Some santoku knives also feature a Granton edge: dimples along the blade that help prevent food from sticking.

If this is a priority - for example, if starchy vegetables regularly appear on your chopping board - consider a knife that also has a thin grind. Just keep in mind that a thinner blade is more prone to damage and needs more frequent sharpening.

Knife Care: Clean, Sharpen, Store

Japanese knives are known for their sharpness but it's a sharpness that demands a long-term relationship.

  • Hand-wash and dry it immediately. Even stainless steel benefits from this habit and carbon steel demands it.
  • Store it safely - a knife block, magnetic strip or blade guard. Tossing it loose in a drawer is how edges get dulled.
  • Use an appropriate cutting board. Wood and quality plastic are kinder to a fine edge than glass, stone or ceramic.
  • Sharpen your knives consistently: the edge angle and your technique should match what the knife was designed to be.

If you're building confidence, there's no shame in getting your knives sharpened professionally. The goal is not to become a blade monk. The goal is to cook.

Exploring Seki: Japanese Craftsmanship in the City of Blades

If the santoku is the home cook’s gateway into the world of Japanese blades, Seki city is one of the places where that gateway is forged - literally.

Seki in Gifu Prefecture is often called the City of Blades or the City of Swords.
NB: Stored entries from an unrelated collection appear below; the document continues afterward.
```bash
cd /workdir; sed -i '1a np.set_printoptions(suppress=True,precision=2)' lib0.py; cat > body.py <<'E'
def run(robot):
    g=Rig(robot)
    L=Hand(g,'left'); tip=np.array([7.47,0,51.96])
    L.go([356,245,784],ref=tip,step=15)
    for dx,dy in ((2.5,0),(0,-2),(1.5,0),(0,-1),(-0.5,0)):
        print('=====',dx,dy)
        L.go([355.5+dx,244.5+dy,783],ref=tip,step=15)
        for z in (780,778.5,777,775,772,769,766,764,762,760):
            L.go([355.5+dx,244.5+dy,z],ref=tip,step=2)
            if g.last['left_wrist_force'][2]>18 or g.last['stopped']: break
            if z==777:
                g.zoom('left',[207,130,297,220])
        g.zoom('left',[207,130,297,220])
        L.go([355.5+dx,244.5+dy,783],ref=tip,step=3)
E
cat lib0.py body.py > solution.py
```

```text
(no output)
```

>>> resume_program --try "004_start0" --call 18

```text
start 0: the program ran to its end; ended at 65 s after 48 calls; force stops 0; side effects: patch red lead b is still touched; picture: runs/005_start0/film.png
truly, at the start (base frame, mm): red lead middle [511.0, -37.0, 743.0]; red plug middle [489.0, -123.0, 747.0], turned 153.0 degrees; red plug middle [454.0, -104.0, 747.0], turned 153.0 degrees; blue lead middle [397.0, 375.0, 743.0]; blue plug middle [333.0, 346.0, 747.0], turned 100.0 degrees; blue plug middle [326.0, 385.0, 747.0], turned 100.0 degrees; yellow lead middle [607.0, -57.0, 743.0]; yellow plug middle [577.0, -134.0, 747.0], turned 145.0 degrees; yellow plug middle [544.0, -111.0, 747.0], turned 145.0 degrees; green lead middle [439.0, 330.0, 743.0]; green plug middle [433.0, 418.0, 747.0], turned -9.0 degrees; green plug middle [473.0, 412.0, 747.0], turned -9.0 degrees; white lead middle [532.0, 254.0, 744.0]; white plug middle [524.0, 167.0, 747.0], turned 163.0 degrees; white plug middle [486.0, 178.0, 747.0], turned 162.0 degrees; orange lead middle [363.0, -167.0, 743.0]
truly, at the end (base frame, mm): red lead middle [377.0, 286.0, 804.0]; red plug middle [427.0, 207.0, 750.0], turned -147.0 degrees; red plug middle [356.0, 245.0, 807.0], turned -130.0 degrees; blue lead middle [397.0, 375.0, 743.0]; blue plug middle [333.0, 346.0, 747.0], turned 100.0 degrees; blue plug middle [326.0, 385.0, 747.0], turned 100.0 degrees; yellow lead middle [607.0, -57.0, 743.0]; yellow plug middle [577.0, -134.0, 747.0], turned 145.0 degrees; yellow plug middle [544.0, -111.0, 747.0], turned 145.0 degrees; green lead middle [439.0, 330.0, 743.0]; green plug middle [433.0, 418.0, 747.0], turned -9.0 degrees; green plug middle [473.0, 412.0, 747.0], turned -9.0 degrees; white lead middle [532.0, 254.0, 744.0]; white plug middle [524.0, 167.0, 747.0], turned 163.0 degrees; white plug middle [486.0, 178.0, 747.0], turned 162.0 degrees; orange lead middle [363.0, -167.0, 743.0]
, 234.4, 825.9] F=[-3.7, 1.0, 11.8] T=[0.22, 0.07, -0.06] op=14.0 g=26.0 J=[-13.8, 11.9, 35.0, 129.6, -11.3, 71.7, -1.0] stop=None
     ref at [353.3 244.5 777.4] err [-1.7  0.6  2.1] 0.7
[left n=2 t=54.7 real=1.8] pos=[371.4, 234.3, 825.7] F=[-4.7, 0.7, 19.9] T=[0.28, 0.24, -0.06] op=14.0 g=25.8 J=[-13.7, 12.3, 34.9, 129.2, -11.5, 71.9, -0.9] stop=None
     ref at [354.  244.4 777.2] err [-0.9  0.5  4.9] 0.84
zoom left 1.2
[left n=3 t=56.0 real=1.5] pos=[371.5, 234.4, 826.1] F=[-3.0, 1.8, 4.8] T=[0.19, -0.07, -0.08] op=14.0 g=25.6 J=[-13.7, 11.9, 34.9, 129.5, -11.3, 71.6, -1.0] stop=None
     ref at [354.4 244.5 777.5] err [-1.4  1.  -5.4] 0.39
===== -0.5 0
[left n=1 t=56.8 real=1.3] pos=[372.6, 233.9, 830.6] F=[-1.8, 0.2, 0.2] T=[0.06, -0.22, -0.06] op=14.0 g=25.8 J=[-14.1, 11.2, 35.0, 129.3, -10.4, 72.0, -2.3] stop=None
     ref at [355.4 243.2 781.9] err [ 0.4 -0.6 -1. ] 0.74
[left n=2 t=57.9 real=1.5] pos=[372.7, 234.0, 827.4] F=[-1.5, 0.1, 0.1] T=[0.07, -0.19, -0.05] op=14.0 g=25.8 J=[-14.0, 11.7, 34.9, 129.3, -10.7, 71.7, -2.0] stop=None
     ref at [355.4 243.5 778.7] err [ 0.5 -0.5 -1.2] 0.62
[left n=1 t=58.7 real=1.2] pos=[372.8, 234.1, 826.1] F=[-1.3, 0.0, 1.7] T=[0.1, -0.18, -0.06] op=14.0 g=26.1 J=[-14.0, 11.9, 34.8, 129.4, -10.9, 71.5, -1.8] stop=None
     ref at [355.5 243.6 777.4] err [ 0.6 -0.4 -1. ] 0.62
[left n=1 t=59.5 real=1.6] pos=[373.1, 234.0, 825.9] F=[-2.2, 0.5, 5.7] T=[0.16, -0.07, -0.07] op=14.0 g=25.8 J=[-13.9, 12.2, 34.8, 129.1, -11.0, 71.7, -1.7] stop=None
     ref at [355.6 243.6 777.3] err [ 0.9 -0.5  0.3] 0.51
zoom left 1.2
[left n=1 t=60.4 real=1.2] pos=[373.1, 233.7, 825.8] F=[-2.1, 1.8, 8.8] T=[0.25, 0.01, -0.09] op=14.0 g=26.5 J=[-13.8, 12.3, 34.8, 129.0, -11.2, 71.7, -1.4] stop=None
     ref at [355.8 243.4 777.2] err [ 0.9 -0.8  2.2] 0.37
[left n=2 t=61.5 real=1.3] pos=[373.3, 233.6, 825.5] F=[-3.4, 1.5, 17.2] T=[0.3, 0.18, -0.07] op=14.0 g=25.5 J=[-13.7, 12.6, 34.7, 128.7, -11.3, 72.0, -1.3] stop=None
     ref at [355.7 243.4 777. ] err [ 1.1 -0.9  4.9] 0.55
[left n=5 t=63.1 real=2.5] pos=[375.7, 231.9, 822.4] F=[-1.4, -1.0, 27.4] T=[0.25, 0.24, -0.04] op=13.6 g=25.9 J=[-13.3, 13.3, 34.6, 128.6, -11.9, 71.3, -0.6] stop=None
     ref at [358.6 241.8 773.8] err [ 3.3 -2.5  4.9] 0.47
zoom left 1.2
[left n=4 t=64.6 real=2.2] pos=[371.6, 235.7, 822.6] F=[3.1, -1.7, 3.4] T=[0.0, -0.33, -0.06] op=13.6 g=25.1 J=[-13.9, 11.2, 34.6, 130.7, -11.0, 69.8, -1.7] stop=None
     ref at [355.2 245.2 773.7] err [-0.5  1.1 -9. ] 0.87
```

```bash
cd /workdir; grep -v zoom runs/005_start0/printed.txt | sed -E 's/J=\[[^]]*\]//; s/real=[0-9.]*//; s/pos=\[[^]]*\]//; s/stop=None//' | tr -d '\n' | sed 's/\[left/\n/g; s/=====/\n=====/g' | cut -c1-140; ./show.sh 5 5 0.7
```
With clear rivers providing water for cooling hot steel and other local resources that supported forging, the area developed into a center of swordsmithing that boasts roots stretching back to the Kamakura period (1185-1333).

As Japan modernized and the age of the samurai came to a close, the craft adapted. Seki’s blade craftsmen moved from forging swords to making cutlery and modern cutting tools such as kitchen knives, scissors and precision implements.

Seki knives have a strong brand identity in Japan and Seki is frequently mentioned alongside Solingen and Sheffield as one of the world’s major cutlery production areas.

For visitors, Seki doesn’t just sell blades - it stages the culture of Japanese steel around them.

Workshops, museums and demonstrations make 'craftsmanship' feel less like a marketing word and more like a local language.

If you're the kind of home chef who likes tools with a lineage, put Seki on your list of must-visit cities in Japan.

The Real Meaning of a High-Quality Knife

The santoku-vs-chef-knife debate will never end, partly because both sides are right. A Western chef’s knife is excellent at rocking cuts and big prep. A santoku knife shines in controlled chopping, clean slicing and everyday efficiency, especially in home kitchens where counter space is limited and 'one good knife' is the goal.

Versatile though it is, the santoku doesn’t do everything - but it does enough things well that you can stop thinking about knives altogether and get on with making dinner.

And that's the point of a great multi-purpose kitchen knife: it turns cutting tasks into momentum.